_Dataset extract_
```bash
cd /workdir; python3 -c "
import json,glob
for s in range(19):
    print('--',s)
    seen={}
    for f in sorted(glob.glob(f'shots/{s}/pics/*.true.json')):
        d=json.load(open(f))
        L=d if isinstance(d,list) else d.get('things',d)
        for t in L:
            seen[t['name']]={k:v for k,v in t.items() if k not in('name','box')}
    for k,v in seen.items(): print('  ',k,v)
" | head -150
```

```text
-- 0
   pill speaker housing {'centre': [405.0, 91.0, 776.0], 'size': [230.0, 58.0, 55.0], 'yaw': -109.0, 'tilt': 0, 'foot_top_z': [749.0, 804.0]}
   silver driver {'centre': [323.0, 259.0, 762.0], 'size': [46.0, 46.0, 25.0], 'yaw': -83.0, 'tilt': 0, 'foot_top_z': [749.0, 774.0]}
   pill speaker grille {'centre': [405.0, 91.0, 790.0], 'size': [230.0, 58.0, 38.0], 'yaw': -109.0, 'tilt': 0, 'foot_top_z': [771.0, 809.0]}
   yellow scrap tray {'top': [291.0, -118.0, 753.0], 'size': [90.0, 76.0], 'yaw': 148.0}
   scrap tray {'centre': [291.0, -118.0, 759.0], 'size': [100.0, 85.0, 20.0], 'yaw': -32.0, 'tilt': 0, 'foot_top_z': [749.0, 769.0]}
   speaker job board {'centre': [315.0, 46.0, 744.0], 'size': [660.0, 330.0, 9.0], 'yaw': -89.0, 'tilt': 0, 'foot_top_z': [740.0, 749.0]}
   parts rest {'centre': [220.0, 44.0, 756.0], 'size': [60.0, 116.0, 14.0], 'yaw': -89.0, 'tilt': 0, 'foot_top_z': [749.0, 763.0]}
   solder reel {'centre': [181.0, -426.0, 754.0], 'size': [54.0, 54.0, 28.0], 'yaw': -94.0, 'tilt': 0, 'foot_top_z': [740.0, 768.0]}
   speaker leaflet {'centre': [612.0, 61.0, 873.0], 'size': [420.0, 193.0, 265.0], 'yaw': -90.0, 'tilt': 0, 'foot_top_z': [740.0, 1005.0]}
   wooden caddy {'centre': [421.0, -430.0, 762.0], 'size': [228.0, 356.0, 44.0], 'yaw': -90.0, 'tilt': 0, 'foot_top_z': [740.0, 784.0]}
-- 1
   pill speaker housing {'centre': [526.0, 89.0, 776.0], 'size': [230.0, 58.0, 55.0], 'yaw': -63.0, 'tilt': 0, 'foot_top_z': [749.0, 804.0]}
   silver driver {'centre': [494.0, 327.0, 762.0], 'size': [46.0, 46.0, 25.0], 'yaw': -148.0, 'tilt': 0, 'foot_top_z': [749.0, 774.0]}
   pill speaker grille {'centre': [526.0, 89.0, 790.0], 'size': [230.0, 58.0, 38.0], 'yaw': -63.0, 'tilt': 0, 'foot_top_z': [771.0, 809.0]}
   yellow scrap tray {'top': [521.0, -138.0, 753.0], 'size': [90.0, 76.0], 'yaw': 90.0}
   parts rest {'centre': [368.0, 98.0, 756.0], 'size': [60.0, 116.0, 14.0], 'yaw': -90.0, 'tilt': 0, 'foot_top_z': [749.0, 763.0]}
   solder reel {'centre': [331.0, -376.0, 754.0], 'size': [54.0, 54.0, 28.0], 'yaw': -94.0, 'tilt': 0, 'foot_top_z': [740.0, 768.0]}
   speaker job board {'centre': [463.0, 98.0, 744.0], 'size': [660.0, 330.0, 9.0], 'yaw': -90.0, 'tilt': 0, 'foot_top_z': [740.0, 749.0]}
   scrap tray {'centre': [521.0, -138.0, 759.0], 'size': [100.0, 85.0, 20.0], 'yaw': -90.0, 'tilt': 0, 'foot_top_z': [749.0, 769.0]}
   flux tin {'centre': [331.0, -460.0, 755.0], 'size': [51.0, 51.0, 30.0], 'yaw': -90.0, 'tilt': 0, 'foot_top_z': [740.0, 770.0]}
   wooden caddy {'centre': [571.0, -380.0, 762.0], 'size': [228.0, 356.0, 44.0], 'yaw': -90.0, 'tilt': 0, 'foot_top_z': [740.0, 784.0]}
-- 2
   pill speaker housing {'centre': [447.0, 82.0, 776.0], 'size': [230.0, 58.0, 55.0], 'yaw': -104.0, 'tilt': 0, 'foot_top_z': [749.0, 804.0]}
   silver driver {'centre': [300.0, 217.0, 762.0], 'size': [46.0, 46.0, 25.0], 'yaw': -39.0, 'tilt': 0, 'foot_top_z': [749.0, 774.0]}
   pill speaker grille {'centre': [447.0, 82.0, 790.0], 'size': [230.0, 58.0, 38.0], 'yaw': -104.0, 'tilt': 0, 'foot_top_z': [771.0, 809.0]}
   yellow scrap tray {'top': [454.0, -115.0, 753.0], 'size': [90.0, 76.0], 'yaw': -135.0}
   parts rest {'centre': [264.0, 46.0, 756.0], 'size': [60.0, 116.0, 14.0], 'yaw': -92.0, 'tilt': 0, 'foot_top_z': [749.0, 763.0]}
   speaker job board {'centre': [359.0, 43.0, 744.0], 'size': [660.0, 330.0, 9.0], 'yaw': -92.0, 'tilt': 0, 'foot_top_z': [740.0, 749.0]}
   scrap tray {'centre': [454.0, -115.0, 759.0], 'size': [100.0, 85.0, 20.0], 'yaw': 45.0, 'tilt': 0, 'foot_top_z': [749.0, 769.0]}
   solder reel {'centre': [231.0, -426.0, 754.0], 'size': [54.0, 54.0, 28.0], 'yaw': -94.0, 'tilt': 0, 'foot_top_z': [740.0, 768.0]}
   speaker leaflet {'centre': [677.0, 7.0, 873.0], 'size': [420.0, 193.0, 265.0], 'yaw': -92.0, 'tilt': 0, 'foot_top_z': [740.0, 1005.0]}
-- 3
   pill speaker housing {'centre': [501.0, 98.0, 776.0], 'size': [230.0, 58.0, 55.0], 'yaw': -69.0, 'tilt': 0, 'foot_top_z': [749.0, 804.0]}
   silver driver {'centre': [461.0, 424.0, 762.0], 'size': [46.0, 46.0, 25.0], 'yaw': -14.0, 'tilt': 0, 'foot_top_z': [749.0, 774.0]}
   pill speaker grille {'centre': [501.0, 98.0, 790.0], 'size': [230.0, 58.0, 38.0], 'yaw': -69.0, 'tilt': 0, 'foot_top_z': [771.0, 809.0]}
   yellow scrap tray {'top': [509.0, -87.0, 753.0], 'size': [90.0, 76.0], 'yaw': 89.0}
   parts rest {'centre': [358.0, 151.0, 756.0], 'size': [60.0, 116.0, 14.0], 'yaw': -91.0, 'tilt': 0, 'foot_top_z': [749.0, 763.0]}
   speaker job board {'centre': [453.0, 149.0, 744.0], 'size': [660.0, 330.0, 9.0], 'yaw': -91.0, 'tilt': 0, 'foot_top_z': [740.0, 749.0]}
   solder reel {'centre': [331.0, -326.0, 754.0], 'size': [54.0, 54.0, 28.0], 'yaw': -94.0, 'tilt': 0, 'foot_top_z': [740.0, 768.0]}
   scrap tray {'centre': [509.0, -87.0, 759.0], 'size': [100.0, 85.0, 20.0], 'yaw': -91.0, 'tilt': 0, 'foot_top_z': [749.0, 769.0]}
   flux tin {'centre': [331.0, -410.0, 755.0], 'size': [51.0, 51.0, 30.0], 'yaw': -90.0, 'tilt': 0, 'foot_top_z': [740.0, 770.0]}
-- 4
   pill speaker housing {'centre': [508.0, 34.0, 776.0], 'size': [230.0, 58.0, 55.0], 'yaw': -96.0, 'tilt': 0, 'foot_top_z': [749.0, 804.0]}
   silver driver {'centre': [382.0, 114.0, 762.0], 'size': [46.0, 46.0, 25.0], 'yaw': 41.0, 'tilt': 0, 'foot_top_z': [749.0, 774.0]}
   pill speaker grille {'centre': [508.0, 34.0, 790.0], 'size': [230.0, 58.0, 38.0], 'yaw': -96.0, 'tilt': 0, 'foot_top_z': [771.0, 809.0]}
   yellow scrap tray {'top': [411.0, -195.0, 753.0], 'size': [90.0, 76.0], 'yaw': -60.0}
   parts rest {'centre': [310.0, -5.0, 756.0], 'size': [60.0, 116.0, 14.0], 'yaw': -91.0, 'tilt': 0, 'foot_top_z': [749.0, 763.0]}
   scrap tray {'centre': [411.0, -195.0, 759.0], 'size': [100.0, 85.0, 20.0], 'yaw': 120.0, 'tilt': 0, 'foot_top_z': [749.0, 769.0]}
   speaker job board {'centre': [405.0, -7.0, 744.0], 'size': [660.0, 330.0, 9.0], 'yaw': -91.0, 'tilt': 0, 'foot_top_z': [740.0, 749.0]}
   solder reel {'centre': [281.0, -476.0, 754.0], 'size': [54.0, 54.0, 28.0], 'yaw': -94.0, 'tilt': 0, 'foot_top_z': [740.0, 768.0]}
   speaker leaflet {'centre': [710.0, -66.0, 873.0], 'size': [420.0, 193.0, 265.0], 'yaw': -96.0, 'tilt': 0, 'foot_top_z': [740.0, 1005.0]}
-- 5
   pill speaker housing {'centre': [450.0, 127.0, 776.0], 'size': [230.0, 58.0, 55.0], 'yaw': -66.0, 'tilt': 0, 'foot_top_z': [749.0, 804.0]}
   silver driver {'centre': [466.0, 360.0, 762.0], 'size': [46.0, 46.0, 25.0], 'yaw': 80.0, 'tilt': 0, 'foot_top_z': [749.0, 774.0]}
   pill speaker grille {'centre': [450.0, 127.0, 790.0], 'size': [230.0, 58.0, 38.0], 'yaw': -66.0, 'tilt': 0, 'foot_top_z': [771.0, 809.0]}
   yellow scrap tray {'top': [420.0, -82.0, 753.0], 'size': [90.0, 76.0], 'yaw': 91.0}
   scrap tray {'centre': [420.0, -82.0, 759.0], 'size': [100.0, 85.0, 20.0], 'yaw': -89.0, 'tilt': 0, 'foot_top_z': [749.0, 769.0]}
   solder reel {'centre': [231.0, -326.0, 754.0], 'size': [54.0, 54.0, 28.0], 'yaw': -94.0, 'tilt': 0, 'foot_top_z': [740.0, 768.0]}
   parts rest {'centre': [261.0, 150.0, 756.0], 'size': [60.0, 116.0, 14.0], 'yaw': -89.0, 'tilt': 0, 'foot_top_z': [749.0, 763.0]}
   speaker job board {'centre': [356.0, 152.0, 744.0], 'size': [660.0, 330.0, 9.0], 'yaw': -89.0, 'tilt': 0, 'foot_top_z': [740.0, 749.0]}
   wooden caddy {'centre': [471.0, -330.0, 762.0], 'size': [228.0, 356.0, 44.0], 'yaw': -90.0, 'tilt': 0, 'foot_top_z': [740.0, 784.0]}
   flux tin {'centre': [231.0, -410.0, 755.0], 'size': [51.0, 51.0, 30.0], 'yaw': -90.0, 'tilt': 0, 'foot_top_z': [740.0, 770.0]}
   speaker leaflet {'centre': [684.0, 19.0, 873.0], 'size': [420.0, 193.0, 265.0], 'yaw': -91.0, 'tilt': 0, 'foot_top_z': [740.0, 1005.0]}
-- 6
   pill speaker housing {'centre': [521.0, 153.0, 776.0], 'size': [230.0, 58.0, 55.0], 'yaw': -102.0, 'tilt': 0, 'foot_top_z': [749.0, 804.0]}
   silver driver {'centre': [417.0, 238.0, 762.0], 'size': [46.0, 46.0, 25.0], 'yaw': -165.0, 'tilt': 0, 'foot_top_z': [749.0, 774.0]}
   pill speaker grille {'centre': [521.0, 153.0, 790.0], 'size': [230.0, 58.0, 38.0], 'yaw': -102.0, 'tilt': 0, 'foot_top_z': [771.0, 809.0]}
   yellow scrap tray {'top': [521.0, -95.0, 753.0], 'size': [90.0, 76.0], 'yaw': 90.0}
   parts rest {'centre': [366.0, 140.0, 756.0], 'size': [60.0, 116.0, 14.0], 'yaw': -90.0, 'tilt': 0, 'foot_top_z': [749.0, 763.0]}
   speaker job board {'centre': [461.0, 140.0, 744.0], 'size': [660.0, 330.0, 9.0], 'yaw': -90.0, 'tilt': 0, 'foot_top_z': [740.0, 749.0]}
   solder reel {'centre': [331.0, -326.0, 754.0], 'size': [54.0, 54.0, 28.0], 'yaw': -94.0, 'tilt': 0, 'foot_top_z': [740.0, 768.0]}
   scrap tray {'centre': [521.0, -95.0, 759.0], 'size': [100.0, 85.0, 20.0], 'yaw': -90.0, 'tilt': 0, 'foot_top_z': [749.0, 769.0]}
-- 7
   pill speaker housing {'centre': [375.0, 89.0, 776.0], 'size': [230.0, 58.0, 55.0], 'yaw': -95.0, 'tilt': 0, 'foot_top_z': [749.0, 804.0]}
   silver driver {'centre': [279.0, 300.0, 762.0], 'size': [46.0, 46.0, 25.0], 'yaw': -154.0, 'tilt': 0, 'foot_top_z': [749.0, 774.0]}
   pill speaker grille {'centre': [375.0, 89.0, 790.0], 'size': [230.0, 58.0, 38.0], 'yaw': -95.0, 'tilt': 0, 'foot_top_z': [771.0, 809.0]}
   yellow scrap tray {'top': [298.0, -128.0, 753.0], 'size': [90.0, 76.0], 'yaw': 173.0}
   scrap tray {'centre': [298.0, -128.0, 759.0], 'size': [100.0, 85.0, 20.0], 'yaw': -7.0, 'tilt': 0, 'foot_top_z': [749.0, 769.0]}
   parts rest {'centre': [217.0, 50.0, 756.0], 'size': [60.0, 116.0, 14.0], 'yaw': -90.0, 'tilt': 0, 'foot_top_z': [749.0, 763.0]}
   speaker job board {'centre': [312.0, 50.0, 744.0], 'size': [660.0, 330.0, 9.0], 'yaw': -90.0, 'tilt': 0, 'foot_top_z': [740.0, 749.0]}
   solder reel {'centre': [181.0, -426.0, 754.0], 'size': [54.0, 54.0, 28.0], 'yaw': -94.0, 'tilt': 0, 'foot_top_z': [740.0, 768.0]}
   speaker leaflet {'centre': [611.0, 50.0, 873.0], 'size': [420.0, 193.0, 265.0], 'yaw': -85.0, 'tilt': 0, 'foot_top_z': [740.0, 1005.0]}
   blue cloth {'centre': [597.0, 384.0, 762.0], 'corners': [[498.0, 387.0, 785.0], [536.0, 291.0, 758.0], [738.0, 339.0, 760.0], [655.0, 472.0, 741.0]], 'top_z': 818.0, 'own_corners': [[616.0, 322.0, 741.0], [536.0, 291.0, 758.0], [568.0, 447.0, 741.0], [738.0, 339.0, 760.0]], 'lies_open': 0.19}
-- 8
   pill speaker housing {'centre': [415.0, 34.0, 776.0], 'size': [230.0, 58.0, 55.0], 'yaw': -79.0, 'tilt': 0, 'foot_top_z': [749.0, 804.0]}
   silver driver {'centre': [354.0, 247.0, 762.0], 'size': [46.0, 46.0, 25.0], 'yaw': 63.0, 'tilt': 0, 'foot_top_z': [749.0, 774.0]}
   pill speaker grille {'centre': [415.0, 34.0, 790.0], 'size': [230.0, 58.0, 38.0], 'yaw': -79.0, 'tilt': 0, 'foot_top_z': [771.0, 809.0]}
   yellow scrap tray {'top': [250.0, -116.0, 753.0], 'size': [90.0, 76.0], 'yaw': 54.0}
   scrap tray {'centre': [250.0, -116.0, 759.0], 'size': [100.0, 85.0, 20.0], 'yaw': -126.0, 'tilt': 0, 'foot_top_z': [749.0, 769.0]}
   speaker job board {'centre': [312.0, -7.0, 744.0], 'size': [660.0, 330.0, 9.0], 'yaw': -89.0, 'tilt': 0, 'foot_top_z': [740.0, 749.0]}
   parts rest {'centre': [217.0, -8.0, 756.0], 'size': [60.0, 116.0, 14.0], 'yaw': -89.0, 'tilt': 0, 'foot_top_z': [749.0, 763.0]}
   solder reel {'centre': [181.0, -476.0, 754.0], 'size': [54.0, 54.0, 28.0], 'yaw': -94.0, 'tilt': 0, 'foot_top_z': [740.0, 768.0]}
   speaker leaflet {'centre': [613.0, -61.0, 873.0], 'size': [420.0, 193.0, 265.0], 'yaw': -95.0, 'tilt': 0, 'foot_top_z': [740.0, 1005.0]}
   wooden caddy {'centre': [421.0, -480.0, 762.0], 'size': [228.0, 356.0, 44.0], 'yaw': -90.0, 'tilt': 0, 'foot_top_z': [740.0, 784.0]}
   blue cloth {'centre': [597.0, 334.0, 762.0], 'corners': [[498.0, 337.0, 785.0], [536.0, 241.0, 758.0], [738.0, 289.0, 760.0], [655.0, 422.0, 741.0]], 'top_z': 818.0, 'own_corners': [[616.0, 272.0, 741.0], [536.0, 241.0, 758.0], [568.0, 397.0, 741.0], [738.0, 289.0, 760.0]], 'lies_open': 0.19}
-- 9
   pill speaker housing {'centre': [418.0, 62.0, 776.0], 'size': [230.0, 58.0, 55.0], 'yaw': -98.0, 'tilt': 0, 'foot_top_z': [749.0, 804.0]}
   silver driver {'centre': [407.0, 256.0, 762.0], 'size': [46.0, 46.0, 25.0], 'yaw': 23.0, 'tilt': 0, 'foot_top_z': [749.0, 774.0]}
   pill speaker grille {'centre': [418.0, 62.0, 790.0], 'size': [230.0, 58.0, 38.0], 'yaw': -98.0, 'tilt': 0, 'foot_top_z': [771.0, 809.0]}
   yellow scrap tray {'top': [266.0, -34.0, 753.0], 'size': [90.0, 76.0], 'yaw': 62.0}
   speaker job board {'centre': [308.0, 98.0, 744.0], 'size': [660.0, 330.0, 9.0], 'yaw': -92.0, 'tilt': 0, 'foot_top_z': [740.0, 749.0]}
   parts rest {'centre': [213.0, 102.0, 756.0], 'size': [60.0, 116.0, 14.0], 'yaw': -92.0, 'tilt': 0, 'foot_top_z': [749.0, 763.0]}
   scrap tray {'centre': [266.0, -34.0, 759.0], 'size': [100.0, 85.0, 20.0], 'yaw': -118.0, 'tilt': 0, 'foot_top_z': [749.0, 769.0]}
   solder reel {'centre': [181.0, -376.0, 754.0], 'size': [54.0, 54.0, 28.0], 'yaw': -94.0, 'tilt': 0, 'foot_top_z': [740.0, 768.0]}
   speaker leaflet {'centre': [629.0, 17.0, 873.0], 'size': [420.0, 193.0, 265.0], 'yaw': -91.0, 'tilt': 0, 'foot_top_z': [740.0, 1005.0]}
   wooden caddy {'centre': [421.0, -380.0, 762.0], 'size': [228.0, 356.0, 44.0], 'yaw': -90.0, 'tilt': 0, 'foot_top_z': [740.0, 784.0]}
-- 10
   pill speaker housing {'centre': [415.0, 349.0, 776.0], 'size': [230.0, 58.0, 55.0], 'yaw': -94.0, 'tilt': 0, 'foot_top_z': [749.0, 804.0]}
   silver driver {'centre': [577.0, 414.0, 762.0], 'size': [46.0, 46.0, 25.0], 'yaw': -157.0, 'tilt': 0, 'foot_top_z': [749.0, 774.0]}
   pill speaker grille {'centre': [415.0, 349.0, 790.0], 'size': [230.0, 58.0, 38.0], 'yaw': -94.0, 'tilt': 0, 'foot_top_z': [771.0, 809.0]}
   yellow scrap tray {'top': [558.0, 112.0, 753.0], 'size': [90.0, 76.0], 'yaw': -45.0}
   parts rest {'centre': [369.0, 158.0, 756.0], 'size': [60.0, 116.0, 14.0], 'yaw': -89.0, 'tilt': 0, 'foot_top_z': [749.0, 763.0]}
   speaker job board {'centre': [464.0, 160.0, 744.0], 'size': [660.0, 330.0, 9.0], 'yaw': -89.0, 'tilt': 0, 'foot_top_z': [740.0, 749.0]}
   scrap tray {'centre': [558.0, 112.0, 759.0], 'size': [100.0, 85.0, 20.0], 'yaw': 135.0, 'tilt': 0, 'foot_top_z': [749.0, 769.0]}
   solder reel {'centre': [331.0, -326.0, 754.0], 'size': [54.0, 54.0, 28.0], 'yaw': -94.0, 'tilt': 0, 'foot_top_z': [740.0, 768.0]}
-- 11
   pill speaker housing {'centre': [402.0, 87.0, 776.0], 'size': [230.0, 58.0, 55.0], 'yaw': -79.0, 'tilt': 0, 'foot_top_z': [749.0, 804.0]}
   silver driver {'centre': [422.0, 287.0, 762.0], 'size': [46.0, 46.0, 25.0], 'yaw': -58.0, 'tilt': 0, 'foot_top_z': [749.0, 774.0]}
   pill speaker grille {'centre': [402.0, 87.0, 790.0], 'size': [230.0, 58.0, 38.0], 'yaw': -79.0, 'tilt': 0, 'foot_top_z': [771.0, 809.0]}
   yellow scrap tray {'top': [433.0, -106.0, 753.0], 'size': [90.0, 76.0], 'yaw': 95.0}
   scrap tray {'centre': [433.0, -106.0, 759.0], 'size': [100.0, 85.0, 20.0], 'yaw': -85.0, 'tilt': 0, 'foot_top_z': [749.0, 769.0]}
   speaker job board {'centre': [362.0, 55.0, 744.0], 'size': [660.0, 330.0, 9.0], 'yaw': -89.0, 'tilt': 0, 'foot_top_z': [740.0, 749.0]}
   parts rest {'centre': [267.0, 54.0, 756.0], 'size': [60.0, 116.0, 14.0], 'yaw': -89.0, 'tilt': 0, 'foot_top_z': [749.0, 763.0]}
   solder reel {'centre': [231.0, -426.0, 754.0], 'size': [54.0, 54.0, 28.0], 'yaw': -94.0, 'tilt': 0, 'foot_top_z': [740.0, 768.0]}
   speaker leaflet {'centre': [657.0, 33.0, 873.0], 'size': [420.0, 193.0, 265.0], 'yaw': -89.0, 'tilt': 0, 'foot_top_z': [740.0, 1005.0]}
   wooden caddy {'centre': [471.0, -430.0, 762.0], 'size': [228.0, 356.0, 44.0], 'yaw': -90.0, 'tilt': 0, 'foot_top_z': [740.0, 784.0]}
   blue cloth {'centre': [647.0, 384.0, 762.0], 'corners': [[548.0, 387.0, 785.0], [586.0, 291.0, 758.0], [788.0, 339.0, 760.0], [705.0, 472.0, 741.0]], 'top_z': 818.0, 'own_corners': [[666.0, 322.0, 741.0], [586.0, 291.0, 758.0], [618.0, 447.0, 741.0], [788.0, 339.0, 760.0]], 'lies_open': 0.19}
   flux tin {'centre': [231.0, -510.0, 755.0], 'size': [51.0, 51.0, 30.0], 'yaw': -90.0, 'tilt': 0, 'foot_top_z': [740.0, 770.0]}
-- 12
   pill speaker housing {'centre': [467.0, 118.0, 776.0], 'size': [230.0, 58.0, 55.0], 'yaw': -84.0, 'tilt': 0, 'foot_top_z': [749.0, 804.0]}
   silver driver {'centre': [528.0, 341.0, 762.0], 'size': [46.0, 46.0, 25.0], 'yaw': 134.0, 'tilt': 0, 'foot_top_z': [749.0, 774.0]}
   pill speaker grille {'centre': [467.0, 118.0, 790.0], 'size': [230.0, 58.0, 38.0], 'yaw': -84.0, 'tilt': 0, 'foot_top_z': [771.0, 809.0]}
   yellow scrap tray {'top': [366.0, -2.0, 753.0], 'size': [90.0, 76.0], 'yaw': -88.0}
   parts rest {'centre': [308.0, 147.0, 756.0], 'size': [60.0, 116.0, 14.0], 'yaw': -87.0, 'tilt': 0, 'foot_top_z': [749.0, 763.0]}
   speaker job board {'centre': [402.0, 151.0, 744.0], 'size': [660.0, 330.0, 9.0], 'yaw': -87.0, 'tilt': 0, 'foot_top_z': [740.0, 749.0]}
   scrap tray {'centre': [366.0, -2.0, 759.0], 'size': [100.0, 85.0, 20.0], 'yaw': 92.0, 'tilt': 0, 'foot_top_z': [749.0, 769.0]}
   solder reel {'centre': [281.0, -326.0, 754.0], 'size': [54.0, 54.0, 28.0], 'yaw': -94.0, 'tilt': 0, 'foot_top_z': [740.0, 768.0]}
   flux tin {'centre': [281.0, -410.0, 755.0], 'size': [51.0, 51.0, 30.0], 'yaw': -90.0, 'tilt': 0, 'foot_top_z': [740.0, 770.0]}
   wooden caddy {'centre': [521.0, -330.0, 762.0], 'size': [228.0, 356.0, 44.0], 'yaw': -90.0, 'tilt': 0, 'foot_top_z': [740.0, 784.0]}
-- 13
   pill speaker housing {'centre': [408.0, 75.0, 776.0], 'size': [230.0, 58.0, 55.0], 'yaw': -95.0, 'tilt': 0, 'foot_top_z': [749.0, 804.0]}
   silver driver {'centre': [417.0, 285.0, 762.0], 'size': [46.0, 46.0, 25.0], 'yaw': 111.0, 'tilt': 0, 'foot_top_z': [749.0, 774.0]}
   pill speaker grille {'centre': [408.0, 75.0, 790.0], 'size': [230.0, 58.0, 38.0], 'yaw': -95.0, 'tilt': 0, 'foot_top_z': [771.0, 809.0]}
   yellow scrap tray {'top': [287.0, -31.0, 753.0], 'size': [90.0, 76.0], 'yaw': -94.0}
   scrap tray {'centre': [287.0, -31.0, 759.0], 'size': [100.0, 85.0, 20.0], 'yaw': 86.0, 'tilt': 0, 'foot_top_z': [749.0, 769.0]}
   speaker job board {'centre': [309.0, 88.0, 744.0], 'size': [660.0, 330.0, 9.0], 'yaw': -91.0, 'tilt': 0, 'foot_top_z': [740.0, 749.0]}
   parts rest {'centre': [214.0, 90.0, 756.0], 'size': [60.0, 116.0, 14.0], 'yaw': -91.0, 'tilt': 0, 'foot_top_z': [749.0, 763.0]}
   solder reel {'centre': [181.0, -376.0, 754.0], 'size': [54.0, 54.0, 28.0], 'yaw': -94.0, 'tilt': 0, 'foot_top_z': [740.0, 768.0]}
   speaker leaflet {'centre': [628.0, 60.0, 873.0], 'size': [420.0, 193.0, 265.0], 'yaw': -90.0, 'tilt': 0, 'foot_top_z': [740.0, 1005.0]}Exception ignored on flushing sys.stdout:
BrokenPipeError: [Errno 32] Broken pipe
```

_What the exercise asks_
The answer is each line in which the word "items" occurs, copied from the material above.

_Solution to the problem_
            seen[t['name']]={k:v for k,v in t.items() if k not in('name','box')}
    for k,v in seen.items(): print('  ',k,v)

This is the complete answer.